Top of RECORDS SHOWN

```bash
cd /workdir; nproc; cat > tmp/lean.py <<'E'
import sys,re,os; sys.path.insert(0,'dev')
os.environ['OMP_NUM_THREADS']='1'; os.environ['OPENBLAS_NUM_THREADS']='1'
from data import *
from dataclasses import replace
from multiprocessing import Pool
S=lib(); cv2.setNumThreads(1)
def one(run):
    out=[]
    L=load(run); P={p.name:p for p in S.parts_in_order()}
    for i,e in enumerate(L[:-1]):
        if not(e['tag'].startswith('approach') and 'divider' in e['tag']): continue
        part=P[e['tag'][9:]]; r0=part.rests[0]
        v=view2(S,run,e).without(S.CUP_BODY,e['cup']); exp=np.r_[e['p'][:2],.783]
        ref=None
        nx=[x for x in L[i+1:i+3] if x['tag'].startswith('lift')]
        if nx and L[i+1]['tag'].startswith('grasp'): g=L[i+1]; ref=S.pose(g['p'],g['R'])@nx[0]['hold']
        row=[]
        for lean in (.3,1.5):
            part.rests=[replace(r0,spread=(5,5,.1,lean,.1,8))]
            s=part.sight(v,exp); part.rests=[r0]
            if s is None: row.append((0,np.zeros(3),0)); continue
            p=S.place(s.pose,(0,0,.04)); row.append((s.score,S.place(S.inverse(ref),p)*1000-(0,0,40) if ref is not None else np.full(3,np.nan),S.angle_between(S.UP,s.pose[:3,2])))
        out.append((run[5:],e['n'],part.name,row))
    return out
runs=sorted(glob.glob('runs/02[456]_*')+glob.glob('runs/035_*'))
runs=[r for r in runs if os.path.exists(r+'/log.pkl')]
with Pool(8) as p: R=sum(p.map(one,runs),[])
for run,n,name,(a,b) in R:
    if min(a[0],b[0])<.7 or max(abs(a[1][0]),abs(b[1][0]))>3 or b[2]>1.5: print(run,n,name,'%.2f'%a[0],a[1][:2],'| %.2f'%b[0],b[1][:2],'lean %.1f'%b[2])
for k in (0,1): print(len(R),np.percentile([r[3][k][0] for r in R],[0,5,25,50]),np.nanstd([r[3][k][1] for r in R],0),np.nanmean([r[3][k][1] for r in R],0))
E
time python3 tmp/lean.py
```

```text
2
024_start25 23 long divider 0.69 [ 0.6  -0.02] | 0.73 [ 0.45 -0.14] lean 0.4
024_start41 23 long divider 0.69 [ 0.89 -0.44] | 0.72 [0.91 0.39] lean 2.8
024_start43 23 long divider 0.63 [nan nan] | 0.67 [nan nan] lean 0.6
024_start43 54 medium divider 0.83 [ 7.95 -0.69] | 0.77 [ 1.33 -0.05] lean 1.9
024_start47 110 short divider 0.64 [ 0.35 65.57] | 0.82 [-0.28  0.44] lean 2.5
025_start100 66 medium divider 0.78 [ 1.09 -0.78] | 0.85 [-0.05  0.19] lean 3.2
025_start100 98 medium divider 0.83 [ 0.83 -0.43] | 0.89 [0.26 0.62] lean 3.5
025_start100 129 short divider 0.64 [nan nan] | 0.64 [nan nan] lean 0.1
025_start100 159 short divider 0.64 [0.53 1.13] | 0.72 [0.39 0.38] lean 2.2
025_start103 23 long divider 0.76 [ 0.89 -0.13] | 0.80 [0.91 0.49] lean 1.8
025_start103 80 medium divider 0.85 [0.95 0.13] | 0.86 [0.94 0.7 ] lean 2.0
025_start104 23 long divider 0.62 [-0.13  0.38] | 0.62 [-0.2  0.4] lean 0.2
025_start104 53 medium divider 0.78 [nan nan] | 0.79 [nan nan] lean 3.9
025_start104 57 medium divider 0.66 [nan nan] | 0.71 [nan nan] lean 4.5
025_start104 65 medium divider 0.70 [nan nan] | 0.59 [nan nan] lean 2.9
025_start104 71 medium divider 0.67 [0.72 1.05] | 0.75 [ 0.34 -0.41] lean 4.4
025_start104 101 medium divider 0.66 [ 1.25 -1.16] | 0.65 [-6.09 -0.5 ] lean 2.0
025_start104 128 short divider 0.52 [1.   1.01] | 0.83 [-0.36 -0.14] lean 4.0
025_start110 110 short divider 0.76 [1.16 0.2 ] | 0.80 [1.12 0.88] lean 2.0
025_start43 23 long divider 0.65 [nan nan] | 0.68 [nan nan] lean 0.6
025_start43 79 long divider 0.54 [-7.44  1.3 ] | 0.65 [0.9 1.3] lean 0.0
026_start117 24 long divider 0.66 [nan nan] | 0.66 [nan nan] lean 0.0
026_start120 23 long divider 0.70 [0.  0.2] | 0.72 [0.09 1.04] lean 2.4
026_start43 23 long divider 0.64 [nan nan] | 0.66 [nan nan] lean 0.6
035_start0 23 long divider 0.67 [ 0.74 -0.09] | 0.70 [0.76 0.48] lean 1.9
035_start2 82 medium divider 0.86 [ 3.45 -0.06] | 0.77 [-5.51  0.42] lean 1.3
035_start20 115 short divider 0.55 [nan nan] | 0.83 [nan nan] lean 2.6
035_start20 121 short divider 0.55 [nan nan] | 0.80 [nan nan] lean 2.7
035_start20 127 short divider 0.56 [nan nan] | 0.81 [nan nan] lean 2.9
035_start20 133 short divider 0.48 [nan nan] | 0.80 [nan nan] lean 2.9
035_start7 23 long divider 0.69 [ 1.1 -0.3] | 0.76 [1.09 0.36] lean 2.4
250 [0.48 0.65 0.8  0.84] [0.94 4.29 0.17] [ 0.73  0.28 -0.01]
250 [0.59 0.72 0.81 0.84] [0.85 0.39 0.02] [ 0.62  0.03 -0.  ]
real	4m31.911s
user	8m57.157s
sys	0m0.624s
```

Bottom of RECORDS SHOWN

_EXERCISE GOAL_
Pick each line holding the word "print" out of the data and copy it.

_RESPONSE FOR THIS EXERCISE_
    if min(a[0],b[0])<.7 or max(abs(a[1][0]),abs(b[1][0]))>3 or b[2]>1.5: print(run,n,name,'%.2f'%a[0],a[1][:2],'| %.2f'%b[0],b[1][:2],'lean %.1f'%b[2])
for k in (0,1): print(len(R),np.percentile([r[3][k][0] for r in R],[0,5,25,50]),np.nanstd([r[3][k][1] for r in R],0),np.nanmean([r[3][k][1] for r in R],0))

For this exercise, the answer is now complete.